Instruments d’époque, versions rares et primitives… Alexis Kossenko renouvelle l’horizon des Symphonies nos 4 et 5 de Mendelssohn.

Felix Mendelssohn
Symphonies n° 4 « Italienne »
et n° 5 « Réformation »
Les Ambassadeurs ~ La Grande Écurie, dir. Alexis Kossenko
Aparté AP315
La version révisée (1834) de la Symphonie « Italienne » n’a été publiée qu’en 1997. John Eliot Gardiner l’enregistrait dans la foulée avec le Philharmonique de Vienne pour Deutsche Grammophon. En 2021, c’est au tour de Riccardo Chailly d’y imprimer son empreinte à la tête de sa phalange scaligère (Decca). À rebours de la plupart des compositeurs, dont les révisions vont dans le sens d’un certain resserrement et élagage, Mendelssohn nourrit davantage la matière musicale, adornant le contour mélodique et l’harmonie de détails subtils.
L’enregistrement d’Alexis Kossenko est donc le premier à faire entendre des instruments d’époque. S’ils n’ont pas le velours des Viennois, les musiciens des Ambassadeurs ~ La Grande Écurie n’en présentent pas moins un remarquable équilibre des pupitres, avec des timbales finement intégrées, jamais prises en défaut de pétarade. Pour segmentés qu’ils soient en accord avec l’articulation et le raccourcissement des coups d’archet, les phrasés progressent avec fluidité et surtout respirent, libérés de tout legato collant. Et la dramaturgie de se greffer par surcroît, comme le thème de marche du premier mouvement, où le calibrage des silences instille une manière d’inquiétude. Les modifications apportées surprennent certes l’oreille conditionnée par la version d’origine, mais on se laisse séduire. Et quel Saltarello !
Alexis Kossenko entretient un rapport encore plus personnel avec la Symphonie « Réformation », qu’il enregistra en qualité de premier flûtiste de La Chambre Philharmonique aux côtés d’Emmanuel Krivine (Naïve, 2006). Désormais sur l’estrade, par souci d’authenticité (partie d’ophicléide rétablie à la hauteur réelle), il nous propose la version originale de 1829 – fruit d’un compositeur de 20 ans ! – qui inclut ce court et magnifique mouvement intermédiaire entre l’Andante et le Choral : un récitatif pour flûte, bientôt rejoint par d’autres instruments de la petite harmonie sur des pizzicatos songeurs des cordes.

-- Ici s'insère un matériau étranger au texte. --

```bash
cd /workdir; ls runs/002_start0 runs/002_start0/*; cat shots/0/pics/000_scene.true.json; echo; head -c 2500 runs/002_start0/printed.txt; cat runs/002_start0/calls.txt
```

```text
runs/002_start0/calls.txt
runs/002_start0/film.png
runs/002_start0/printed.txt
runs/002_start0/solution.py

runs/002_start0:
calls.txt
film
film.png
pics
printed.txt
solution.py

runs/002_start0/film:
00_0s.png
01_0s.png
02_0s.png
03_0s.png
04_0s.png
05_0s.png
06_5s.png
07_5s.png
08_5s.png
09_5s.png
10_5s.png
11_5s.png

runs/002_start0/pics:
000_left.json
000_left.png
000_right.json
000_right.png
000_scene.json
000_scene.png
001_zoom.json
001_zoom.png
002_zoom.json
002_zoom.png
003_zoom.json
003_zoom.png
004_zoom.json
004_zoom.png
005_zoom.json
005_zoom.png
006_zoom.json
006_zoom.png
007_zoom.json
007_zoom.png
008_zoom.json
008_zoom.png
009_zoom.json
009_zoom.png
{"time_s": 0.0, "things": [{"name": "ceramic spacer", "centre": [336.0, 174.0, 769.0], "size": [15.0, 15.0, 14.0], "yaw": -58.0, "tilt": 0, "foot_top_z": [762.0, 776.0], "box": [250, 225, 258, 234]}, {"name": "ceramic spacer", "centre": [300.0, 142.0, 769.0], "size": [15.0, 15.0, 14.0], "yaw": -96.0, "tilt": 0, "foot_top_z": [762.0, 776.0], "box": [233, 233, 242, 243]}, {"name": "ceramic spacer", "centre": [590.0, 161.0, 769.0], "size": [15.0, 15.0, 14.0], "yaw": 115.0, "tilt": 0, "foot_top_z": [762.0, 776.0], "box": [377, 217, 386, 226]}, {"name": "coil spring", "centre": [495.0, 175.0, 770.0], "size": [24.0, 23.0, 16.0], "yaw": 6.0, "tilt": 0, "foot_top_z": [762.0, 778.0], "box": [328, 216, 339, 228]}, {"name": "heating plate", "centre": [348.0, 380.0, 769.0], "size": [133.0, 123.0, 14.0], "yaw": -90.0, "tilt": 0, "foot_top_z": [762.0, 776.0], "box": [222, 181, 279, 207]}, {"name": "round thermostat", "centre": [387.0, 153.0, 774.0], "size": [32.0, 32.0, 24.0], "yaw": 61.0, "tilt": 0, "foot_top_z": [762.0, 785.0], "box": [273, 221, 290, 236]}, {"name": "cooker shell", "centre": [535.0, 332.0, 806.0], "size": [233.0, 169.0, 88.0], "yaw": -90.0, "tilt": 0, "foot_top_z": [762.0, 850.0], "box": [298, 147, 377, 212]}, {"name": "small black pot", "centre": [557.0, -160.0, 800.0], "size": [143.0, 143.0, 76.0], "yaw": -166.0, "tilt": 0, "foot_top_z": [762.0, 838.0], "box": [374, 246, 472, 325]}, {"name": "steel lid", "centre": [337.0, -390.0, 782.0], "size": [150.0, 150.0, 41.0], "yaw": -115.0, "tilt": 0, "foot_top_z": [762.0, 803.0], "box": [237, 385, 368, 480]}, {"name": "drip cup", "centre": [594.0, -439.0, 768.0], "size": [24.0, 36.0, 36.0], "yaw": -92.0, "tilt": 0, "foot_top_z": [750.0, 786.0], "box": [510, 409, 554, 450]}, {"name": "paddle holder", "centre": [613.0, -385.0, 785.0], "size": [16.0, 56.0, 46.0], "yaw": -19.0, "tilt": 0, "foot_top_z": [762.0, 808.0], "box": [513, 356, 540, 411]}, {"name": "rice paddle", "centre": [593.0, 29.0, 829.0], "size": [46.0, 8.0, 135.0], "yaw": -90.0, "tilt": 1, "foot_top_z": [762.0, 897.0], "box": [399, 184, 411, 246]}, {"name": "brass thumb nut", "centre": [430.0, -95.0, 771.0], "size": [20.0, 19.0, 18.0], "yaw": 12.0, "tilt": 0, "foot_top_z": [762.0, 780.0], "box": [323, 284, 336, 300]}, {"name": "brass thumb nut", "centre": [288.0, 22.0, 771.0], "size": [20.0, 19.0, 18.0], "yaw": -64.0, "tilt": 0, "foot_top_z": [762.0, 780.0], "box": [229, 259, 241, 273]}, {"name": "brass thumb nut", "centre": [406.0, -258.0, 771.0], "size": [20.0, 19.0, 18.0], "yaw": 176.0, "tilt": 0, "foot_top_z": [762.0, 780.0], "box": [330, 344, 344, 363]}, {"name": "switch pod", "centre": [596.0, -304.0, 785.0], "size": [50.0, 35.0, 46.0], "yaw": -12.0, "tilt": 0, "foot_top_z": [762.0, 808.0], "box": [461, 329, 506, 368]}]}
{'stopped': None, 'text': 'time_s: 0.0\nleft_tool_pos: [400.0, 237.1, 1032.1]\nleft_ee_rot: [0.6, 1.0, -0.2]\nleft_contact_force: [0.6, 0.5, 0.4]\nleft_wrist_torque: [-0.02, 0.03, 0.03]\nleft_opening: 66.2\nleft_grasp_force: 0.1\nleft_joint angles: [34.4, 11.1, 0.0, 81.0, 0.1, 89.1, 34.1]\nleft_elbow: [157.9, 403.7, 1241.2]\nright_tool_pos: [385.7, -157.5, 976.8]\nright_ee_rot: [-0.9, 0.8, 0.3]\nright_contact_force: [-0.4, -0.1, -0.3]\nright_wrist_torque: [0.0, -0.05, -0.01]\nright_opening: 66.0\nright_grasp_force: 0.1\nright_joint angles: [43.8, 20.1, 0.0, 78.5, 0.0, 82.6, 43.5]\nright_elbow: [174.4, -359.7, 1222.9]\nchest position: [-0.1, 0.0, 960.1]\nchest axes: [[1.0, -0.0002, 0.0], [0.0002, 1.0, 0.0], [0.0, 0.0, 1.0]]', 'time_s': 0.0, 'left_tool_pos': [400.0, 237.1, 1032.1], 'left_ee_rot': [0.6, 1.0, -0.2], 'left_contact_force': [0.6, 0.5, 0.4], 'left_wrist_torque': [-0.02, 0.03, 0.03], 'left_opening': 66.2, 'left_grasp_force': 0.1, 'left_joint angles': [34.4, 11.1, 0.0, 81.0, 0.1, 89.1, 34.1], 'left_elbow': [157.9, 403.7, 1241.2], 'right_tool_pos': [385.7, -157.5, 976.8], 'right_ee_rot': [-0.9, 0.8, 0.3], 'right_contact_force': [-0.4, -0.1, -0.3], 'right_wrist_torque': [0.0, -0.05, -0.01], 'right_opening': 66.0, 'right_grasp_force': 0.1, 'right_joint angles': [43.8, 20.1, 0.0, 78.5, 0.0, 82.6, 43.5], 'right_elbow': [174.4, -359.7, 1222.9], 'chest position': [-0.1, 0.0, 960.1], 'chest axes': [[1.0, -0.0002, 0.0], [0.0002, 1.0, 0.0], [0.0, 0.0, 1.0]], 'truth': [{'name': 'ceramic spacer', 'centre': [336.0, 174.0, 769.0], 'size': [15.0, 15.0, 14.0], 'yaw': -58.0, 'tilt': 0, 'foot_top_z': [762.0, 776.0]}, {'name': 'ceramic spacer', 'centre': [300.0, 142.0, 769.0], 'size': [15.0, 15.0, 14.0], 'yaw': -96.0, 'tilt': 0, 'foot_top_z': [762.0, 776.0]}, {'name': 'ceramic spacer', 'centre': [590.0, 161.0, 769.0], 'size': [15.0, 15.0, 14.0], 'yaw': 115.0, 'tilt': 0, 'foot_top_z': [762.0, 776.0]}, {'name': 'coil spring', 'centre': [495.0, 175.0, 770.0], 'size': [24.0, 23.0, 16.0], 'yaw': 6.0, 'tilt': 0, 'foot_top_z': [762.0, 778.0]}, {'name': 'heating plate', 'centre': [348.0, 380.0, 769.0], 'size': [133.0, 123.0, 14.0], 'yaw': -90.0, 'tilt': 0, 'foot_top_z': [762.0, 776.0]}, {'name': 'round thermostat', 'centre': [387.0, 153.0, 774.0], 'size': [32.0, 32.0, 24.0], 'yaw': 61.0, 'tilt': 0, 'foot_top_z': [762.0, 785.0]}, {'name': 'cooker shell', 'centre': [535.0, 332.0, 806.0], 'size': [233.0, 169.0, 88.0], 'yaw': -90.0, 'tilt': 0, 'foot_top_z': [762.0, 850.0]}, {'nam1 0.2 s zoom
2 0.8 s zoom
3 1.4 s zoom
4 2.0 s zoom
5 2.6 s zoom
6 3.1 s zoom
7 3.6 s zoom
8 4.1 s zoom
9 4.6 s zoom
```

On retiendra aussi le bel effet de spatialisation des cors dans le premier mouvement et, dans le final, une volonté délibérée de conjurer toute enflure postromantique : en cela, le fameux « Amen de Dresde » annonce moins Parsifal qu’il ne s’inscrit dans la descendance des grands musiciens baroques allemands – Schütz et Bach au premier chef ; ce n’est pas le moindre mérite de cette interprétation que de renouveler ainsi la perspective.